Van Alexander tot Zeus Lexicon

Eric Moormann en Wilfried Uitterhoeve (2007)

Gepubliceerd op 08-03-2017

Artemisia II

betekenis & definitie

Artemisia II († 351 v.C.) was de zuster en tevens echtgenote van Maus(s)ol(l)os, die van 377 tot 353 satraap was van Karië. Deze had zijn gebied tamelijk zelfstandig weten te maken en de door hem gestichte residentie Halikarnassos (nu Bodrum) tot een welvarende stad gemaakt. Zijn overlijden in 353 dompelde Artemisia in diepe rouw. Ze mengde zijn as door een drank en nam aldus zijn overblijfselen tot zich. Uit alle windstreken liet zij kunstenaars komen om voor haar gemaal een grandioos grafmonument te bouwen en te decoreren: het Mausoleum, een van de Zeven Wereldwonderen. Gebroken door verdriet overleefde ze haar man slechts enkele jaren. Vermoedelijk is reeds Mausolos enige jaren voor zijn dood met de bouw van het Mausoleum begon-nen en was daar in de stadsplanning rekening mee gehouden. Volgens Plinius Maior waren de architecten Pytheos en Satyros en de kunstenaars Leochares, Bryaxis, Skopas en Timotheos. Het ca. 42 meter hoge monument is een van de eerste graven met realistische portretten van de overledenen. Deze beelden, alsmede friezen en andere delen van het gebouw, bevinden zich thans in het British Museum te Londen ten gevolge van de expeditie door Charles T. Newton in 1846-58. Ter plaatse zijn door opgravingen in de laatste decennia nog resten van fundamenten en decoratie aan het licht gekomen.

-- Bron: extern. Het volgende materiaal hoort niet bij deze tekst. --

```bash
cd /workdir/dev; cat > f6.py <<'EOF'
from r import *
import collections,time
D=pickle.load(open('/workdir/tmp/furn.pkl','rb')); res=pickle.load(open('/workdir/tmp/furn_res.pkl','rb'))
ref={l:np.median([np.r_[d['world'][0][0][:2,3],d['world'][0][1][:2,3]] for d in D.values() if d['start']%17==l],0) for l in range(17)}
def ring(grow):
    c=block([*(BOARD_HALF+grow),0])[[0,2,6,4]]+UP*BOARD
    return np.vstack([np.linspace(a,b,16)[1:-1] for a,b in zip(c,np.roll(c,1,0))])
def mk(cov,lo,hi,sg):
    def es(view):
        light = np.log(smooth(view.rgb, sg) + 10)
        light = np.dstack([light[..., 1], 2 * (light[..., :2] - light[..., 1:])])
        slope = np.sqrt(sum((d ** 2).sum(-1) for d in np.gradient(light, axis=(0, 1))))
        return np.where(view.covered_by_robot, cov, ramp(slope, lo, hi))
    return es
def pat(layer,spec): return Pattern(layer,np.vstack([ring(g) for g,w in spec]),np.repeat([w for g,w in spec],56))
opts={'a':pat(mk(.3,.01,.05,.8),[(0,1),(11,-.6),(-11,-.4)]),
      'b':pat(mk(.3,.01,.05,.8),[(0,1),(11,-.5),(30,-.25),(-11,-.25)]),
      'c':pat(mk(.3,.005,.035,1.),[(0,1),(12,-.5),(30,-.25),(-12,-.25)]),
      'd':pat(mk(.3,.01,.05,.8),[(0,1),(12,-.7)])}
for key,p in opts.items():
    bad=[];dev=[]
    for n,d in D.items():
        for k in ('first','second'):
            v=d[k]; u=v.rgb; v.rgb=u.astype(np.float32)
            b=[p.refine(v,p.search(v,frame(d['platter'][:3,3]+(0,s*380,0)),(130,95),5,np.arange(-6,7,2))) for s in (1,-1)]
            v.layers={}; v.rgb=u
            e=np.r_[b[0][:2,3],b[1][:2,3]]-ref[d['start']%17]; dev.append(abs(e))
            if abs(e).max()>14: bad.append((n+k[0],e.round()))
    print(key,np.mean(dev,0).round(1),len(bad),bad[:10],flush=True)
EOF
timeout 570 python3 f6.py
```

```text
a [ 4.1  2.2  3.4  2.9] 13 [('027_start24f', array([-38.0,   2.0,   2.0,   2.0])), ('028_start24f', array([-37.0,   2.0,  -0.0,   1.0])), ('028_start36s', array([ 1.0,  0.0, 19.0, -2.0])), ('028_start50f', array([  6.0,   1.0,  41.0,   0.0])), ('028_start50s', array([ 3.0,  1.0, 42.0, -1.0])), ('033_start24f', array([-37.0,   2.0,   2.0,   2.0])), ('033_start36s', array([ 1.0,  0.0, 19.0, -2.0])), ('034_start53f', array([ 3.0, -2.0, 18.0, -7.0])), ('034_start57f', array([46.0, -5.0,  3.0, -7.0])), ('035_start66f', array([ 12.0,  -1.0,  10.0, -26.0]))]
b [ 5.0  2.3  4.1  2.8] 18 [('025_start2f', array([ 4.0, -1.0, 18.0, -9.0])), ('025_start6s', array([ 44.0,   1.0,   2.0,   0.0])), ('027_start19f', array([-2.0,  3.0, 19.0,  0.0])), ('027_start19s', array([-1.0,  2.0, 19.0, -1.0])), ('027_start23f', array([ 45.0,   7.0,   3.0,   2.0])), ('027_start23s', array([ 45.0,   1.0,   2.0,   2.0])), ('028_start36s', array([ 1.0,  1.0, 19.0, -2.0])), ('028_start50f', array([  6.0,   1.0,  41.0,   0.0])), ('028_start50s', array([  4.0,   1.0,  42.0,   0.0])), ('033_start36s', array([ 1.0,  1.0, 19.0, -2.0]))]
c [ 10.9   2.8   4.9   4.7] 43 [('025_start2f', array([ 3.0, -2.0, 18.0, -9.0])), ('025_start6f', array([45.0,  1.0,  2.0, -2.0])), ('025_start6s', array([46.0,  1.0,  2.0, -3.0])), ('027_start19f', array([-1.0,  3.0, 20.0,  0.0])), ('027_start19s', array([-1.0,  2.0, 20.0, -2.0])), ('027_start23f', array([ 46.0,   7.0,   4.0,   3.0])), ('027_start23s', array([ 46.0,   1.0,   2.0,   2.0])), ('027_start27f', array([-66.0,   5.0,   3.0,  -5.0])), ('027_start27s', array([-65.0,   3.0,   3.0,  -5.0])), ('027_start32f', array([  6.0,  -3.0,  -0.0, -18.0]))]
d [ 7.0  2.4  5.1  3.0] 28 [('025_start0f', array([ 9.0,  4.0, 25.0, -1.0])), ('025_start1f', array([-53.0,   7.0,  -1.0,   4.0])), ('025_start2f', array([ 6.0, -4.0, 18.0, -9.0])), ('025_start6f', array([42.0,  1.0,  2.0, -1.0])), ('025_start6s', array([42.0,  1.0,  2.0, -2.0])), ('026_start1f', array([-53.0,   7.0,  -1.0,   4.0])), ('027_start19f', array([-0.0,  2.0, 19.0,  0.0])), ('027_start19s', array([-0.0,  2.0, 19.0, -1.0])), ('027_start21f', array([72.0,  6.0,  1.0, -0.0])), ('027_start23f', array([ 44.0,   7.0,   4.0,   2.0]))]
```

Het monument diende in 1503-09 de johannieters als groeve voor bouwmateriaal voor fortificaties tegen de Turken.

Artemisia dankt haar bekendheid vooral aan Valerius Maximus, die haar opvoert als exemplum van weduwentrouw, en aan Cicero, die haar in zijn Tusculum-gesprekken noemt in een vertoog over troost en ontroostbaarheid. Hierover spreken ook Diodoros, Strabo en Gellius.

Vanaf de 16e eeuw is het tafereel met het drinken van de as enkele tientallen malen in de schilderkunst voorgesteld, onder meer door Tintoretto ca. 1555, Guercino 1642, Subleyras eerste helft 17e eeuw, Anwander ca. 1755 en Kremser Schmidt 1782. Deshayes exposeerde op de Salon van 1765 een doek met Artemisia bij het graf van Mausolos. In de Lage Landen kennen we doeken van Rubens ca. 1615-16 en Honthorst 1630-35: beide hebben zich naar alle waarschijnlijkheid bevonden in de collectie van Amalia van Solms, de weduwe van Frederik Hendrik.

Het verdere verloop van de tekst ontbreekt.